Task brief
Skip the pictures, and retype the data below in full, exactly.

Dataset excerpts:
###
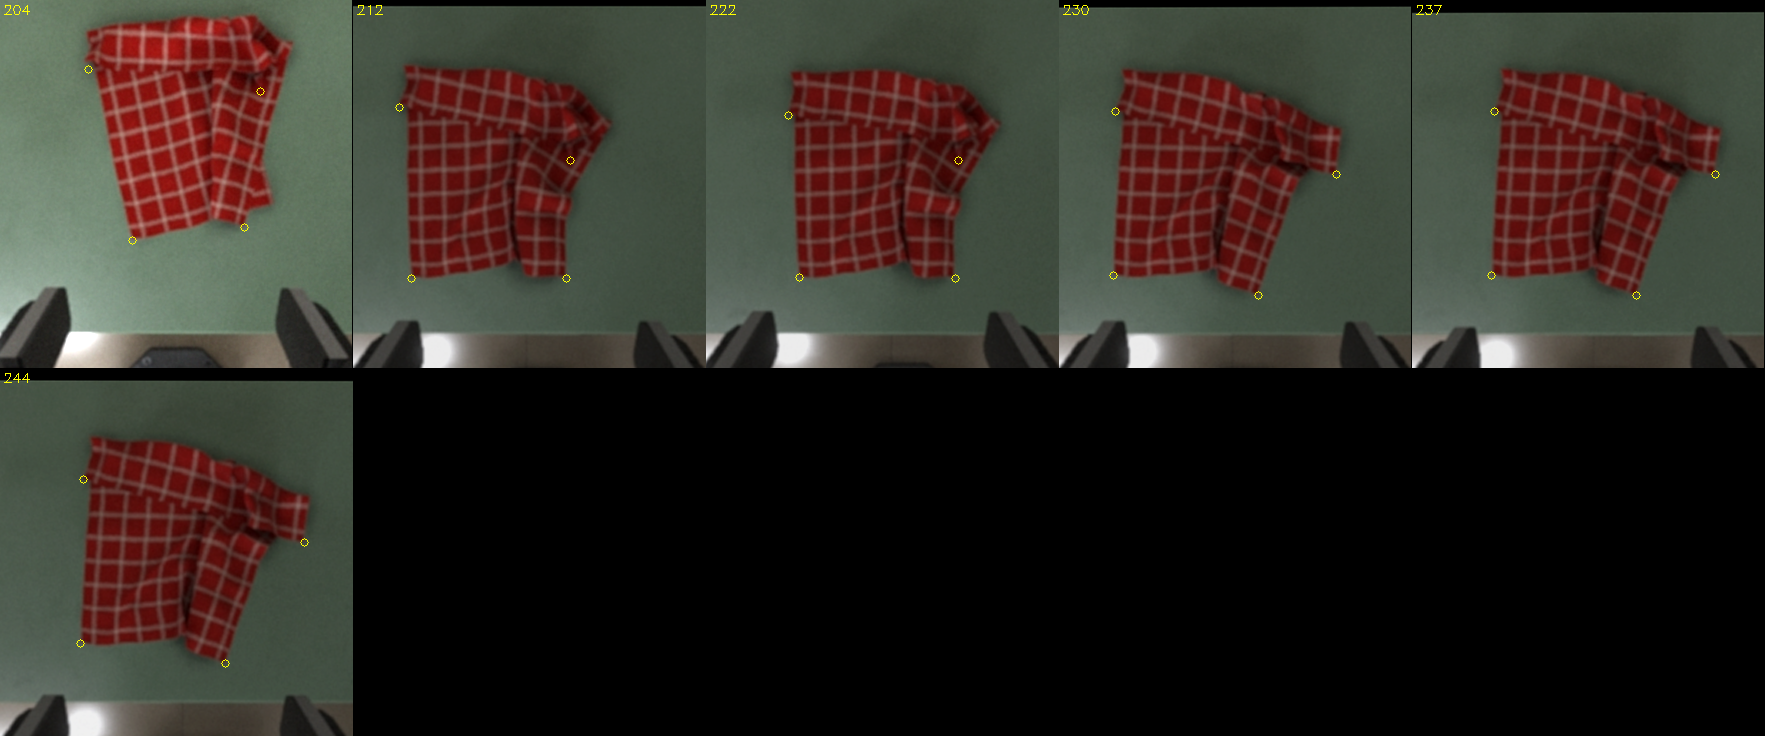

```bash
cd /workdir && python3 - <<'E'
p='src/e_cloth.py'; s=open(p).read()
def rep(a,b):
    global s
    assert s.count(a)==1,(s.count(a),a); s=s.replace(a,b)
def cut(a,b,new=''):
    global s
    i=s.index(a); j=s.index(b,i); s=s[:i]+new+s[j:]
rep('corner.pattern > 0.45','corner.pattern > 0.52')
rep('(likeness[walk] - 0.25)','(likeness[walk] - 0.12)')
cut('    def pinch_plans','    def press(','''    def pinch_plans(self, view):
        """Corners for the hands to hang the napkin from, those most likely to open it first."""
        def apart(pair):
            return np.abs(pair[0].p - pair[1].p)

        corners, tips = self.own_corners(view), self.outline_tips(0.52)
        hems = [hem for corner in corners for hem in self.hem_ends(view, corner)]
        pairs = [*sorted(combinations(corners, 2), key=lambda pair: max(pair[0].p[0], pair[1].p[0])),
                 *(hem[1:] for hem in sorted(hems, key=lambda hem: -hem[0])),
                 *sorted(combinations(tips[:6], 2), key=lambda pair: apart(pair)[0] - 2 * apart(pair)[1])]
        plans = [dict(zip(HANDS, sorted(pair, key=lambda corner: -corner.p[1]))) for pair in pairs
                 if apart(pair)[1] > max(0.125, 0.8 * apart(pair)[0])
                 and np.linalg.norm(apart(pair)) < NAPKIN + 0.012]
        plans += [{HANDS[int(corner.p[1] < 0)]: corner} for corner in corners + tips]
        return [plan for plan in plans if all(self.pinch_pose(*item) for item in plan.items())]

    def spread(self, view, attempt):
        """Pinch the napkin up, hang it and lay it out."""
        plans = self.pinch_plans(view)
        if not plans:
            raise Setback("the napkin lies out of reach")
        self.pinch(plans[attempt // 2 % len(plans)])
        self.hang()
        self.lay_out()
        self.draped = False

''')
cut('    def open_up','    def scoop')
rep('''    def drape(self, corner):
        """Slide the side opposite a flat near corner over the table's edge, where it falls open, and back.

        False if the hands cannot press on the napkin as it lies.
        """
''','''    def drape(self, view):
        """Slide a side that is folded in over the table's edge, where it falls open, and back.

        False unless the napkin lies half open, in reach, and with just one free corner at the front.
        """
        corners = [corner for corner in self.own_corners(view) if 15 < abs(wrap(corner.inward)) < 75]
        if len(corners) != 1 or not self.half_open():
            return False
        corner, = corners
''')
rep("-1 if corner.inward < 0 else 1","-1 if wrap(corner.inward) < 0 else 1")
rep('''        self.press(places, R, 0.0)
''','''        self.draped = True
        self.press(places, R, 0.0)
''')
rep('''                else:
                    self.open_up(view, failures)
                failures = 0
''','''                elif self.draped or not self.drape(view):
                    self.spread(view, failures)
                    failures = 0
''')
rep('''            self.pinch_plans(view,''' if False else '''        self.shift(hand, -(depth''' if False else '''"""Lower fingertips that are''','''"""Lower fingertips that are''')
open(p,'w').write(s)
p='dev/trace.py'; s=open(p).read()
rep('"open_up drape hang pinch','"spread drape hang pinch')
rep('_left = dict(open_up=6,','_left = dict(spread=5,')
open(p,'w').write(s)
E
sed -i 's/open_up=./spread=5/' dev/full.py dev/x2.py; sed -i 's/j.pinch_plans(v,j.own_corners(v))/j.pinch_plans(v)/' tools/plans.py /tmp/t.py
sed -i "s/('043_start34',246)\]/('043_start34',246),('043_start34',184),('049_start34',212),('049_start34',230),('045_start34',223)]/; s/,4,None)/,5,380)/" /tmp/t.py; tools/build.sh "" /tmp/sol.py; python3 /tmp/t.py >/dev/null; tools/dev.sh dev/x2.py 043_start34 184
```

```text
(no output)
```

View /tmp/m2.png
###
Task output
```bash
cd /workdir && python3 - <<'E'
p='src/e_cloth.py'; s=open(p).read()
def rep(a,b):
    global s
    assert s.count(a)==1,(s.count(a),a); s=s.replace(a,b)
def cut(a,b,new=''):
    global s
    i=s.index(a); j=s.index(b,i); s=s[:i]+new+s[j:]
rep('corner.pattern > 0.45','corner.pattern > 0.52')
rep('(likeness[walk] - 0.25)','(likeness[walk] - 0.12)')
cut('    def pinch_plans','    def press(','''    def pinch_plans(self, view):
        """Corners for the hands to hang the napkin from, those most likely to open it first."""
        def apart(pair):
            return np.abs(pair[0].p - pair[1].p)

        corners, tips = self.own_corners(view), self.outline_tips(0.52)
        hems = [hem for corner in corners for hem in self.hem_ends(view, corner)]
        pairs = [*sorted(combinations(corners, 2), key=lambda pair: max(pair[0].p[0], pair[1].p[0])),
                 *(hem[1:] for hem in sorted(hems, key=lambda hem: -hem[0])),
                 *sorted(combinations(tips[:6], 2), key=lambda pair: apart(pair)[0] - 2 * apart(pair)[1])]
        plans = [dict(zip(HANDS, sorted(pair, key=lambda corner: -corner.p[1]))) for pair in pairs
                 if apart(pair)[1] > max(0.125, 0.8 * apart(pair)[0])
                 and np.linalg.norm(apart(pair)) < NAPKIN + 0.012]
        plans += [{HANDS[int(corner.p[1] < 0)]: corner} for corner in corners + tips]
        return [plan for plan in plans if all(self.pinch_pose(*item) for item in plan.items())]

    def spread(self, view, attempt):
        """Pinch the napkin up, hang it and lay it out."""
        plans = self.pinch_plans(view)
        if not plans:
            raise Setback("the napkin lies out of reach")
        self.pinch(plans[attempt // 2 % len(plans)])
        self.hang()
        self.lay_out()
        self.draped = False

''')
cut('    def open_up','    def scoop')
rep('''    def drape(self, corner):
        """Slide the side opposite a flat near corner over the table's edge, where it falls open, and back.

        False if the hands cannot press on the napkin as it lies.
        """
''','''    def drape(self, view):
        """Slide a side that is folded in over the table's edge, where it falls open, and back.

        False unless the napkin lies half open, in reach, and with just one free corner at the front.
        """
        corners = [corner for corner in self.own_corners(view) if 15 < abs(wrap(corner.inward)) < 75]
        if len(corners) != 1 or not self.half_open():
            return False
        corner, = corners
''')
rep("-1 if corner.inward < 0 else 1","-1 if wrap(corner.inward) < 0 else 1")
rep('''        self.press(places, R, 0.0)
''','''        self.draped = True
        self.press(places, R, 0.0)
''')
rep('''                else:
                    self.open_up(view, failures)
                failures = 0
''','''                elif self.draped or not self.drape(view):
                    self.spread(view, failures)
                    failures = 0
''')
rep('''            self.pinch_plans(view,''' if False else '''        self.shift(hand, -(depth''' if False else '''"""Lower fingertips that are''','''"""Lower fingertips that are''')
open(p,'w').write(s)
p='dev/trace.py'; s=open(p).read()
rep('"open_up drape hang pinch','"spread drape hang pinch')
rep('_left = dict(open_up=6,','_left = dict(spread=5,')
open(p,'w').write(s)
E
sed -i 's/open_up=./spread=5/' dev/full.py dev/x2.py; sed -i 's/j.pinch_plans(v,j.own_corners(v))/j.pinch_plans(v)/' tools/plans.py /tmp/t.py
sed -i "s/('043_start34',246)\]/('043_start34',246),('043_start34',184),('049_start34',212),('049_start34',230),('045_start34',223)]/; s/,4,None)/,5,380)/" /tmp/t.py; tools/build.sh "" /tmp/sol.py; python3 /tmp/t.py >/dev/null; tools/dev.sh dev/x2.py 043_start34 184
```

```text
(no output)
```

View /tmp/m2.png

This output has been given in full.